Migrant workers in southwestern Ontario
According to a recent report by the Canadian Agricultural Resources Council, employment of temporary migrant workers increased from 45,600 in 2014 to nearly 60,000 in 2017. That means migrant workers made up one-sixth of all jobs in the Canadian agricultural labour force.
Ontario hires 14,000 temporary migrants to work in the agricultural sector each season. In southwestern Ontario, Leamington and the neighbouring municipality Kingsville have received an annual intake of 5,000 to 6,000 workers, the vast majority of whom are from Mexico.
The growth in the migrant worker population in this area has been triggered by the rapidly growing $1-billion greenhouse industry. With 2,000 acres under glass or plastic, this region represents the largest concentration of greenhouses in North America, according to the municipality of Leamington.
Overcrowded housing and possible contagion
While essential for this booming industry, migrant workers are left unprotected from the spread of COVID-19 and its social and emotional spin-offs. Their housing conditions constitute the greatest threat to these workers.
For the past two years, we’ve been speaking to migrant farm workers and community members in southwestern Ontario about social integration. Housing conditions were one of the topics we discussed. In 2017, Leamington’s 243 field and greenhouse parcels required on- or off-site accommodation for migrant farm workers.
Many off-site houses have been illegally converted to boarding houses for migrants.

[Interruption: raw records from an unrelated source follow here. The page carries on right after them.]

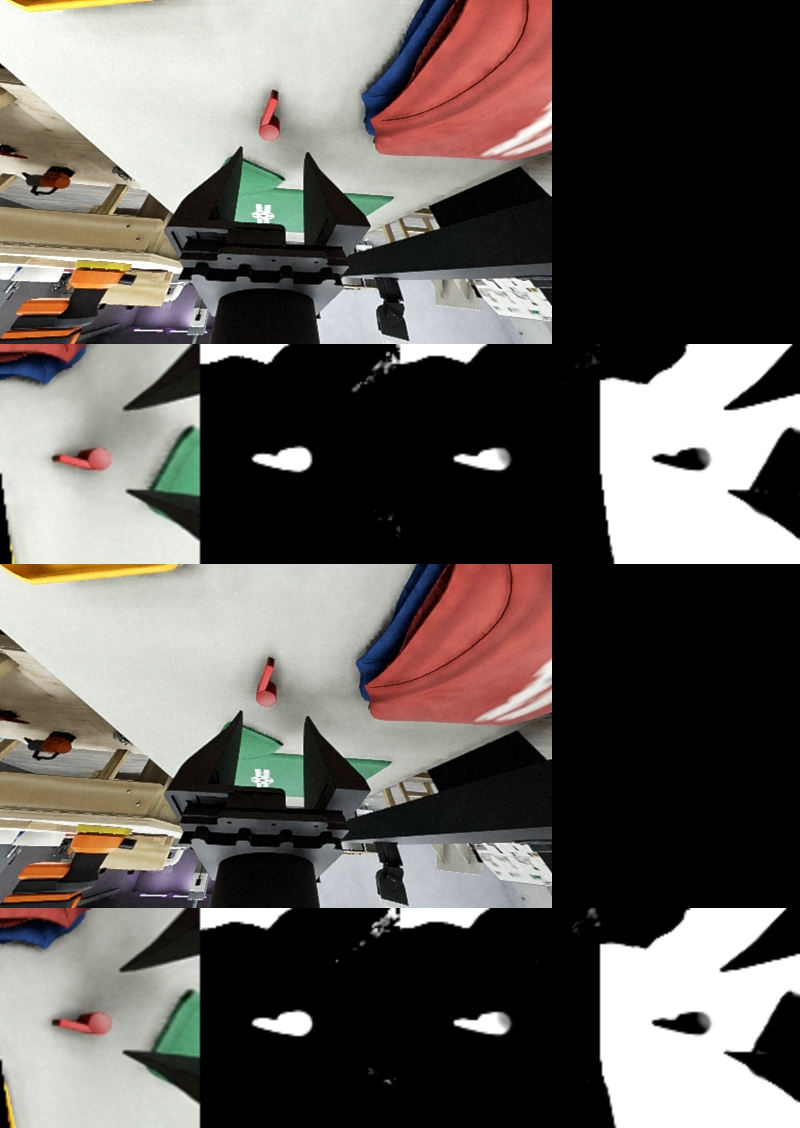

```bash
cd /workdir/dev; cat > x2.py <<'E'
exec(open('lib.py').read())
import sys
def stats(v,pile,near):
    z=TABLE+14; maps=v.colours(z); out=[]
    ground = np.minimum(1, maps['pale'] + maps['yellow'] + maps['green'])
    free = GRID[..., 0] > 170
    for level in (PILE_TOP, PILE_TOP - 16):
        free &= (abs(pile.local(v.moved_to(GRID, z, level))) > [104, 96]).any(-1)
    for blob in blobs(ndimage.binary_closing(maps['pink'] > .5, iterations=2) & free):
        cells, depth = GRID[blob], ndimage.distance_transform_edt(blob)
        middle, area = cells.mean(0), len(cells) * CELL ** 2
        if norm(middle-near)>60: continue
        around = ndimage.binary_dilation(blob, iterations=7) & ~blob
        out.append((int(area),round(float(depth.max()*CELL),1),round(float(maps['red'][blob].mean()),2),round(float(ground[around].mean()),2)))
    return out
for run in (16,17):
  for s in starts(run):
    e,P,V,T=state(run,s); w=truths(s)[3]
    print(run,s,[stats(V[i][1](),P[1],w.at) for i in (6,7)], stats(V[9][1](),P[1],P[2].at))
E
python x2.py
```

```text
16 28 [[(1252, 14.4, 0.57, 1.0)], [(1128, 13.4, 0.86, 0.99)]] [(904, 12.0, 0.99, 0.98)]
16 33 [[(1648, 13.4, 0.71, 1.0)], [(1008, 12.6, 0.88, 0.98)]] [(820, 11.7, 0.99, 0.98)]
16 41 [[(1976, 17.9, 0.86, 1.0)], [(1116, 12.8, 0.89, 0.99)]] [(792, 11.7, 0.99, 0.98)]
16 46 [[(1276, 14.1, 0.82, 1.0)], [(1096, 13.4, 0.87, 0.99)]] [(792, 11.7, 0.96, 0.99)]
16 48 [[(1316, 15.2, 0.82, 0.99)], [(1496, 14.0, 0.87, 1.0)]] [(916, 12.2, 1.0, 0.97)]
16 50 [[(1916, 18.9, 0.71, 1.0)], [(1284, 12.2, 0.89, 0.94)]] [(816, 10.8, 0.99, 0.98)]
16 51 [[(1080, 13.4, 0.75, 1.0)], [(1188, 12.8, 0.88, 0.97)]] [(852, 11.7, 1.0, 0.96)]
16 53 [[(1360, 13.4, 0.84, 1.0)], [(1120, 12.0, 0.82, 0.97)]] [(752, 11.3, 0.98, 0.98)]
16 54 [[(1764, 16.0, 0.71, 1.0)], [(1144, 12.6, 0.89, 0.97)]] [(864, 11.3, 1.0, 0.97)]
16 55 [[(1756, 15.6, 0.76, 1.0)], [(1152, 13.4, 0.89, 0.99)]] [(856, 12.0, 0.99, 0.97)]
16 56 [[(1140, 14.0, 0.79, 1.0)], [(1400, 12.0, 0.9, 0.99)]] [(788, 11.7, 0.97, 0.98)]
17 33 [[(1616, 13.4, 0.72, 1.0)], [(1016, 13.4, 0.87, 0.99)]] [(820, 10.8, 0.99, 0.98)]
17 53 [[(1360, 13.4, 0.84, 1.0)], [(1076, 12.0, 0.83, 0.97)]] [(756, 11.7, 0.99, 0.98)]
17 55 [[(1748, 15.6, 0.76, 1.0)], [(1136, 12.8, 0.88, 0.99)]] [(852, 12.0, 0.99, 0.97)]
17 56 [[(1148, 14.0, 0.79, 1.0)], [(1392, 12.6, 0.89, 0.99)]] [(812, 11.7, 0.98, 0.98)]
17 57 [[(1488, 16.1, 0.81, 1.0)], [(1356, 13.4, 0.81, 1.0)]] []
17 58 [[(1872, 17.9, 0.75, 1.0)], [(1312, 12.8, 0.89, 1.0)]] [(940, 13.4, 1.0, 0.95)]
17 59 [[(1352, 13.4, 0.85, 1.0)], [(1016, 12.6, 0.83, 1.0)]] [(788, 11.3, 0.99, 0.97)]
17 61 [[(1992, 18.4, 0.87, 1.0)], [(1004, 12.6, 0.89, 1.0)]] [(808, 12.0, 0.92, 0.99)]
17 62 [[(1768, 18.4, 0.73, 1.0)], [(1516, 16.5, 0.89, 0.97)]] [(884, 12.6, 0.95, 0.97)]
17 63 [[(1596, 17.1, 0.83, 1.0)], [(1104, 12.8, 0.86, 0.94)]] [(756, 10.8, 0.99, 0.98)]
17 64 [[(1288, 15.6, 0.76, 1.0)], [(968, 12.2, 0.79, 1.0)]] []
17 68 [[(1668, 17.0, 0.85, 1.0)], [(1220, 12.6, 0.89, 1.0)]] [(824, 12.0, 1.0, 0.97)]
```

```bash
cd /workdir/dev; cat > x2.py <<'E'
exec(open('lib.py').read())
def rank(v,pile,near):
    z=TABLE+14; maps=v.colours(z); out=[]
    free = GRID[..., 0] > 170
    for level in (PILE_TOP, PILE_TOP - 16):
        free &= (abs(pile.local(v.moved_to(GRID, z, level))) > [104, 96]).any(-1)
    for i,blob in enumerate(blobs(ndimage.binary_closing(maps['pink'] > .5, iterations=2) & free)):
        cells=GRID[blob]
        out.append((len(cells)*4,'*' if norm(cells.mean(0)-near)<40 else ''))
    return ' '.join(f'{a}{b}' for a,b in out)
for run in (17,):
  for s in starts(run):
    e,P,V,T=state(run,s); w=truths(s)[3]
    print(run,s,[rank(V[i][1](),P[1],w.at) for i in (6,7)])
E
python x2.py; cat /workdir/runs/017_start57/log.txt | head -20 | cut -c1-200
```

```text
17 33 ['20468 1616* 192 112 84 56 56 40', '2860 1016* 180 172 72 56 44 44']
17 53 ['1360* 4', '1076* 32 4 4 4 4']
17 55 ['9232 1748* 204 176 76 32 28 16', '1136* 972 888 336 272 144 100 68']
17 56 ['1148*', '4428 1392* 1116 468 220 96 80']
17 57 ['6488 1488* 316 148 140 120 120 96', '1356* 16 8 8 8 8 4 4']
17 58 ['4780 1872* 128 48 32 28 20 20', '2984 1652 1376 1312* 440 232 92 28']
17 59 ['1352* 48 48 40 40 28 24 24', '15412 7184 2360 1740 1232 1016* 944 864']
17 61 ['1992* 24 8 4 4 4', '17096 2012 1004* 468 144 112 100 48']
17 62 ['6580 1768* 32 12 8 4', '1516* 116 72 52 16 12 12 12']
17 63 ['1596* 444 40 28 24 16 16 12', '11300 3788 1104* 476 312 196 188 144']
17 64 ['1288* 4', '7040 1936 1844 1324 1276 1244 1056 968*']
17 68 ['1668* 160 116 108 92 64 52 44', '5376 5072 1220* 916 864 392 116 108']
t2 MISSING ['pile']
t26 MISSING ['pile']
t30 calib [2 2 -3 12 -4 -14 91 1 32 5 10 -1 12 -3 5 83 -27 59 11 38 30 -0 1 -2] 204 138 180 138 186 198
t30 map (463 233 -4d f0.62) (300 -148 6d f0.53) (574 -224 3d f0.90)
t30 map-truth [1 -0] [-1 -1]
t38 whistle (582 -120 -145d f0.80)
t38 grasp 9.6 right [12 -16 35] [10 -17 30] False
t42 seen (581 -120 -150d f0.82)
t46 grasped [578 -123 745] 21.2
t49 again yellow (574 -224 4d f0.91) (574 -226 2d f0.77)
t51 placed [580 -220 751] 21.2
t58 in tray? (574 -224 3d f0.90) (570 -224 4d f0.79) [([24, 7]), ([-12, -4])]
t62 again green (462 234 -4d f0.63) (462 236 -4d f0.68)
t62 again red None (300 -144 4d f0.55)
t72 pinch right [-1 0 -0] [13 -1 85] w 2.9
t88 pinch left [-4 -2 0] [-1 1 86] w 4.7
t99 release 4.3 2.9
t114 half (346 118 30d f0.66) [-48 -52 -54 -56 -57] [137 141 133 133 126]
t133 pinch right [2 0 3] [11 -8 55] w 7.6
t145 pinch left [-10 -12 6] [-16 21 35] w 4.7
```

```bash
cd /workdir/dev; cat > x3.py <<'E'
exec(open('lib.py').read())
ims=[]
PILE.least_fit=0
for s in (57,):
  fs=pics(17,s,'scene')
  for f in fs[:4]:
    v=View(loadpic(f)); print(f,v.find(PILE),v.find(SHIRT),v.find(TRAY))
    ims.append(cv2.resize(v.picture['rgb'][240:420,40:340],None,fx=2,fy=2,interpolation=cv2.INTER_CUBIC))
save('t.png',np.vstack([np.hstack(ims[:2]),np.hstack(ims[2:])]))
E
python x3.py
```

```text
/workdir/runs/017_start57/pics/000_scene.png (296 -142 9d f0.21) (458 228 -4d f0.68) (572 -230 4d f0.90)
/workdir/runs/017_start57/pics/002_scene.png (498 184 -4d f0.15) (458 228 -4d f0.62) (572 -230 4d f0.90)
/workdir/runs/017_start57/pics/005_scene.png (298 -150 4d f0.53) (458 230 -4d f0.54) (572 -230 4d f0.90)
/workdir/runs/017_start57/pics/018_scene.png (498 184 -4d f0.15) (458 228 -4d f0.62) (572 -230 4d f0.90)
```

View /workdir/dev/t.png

Safety of these houses has been a concern for the municipality.
A Jamaican worker interviewed in our study describes his living conditions: “Eight guys living in one house, four guys per bedroom, just one washroom and one stove.” Of the housing on the farm, a Guatemalan worker said: “The problem is that we are many people living in a single house. At this moment there are 60…. In the rooms with bunk beds.”
Migration researchers Díaz Mendiburo and McLaughlin found seven housing-related problems that affect migrants’ physical and mental health, with over-crowding being prominent among them.
With extraordinary prescience, a public health worker from Windsor, Ont., interviewed in our study commented on the potential for spreading of infectious diseases in migrant houses:
“If you’re going to put a whole bunch of people living together, sharing a bathroom and sharing a kitchen, infectious, you’re just increasing the risk of infection to spread.”
She then went on to say those who contract infectious diseases are shunned by their co-workers and the isolation may trigger depression.
Prejudice and social exclusion likely to rise
The mental health decline among migrant workers is likely to be exacerbated by the fear of contracting or spreading COVID-19.
As we learned from our research, Leamington promotes cultural diversity but ambivalence, tensions and racism persist. Migrant workers have little time in the day and week to meet their own basic needs, including shopping for food, a task that has generated considerable anxieties.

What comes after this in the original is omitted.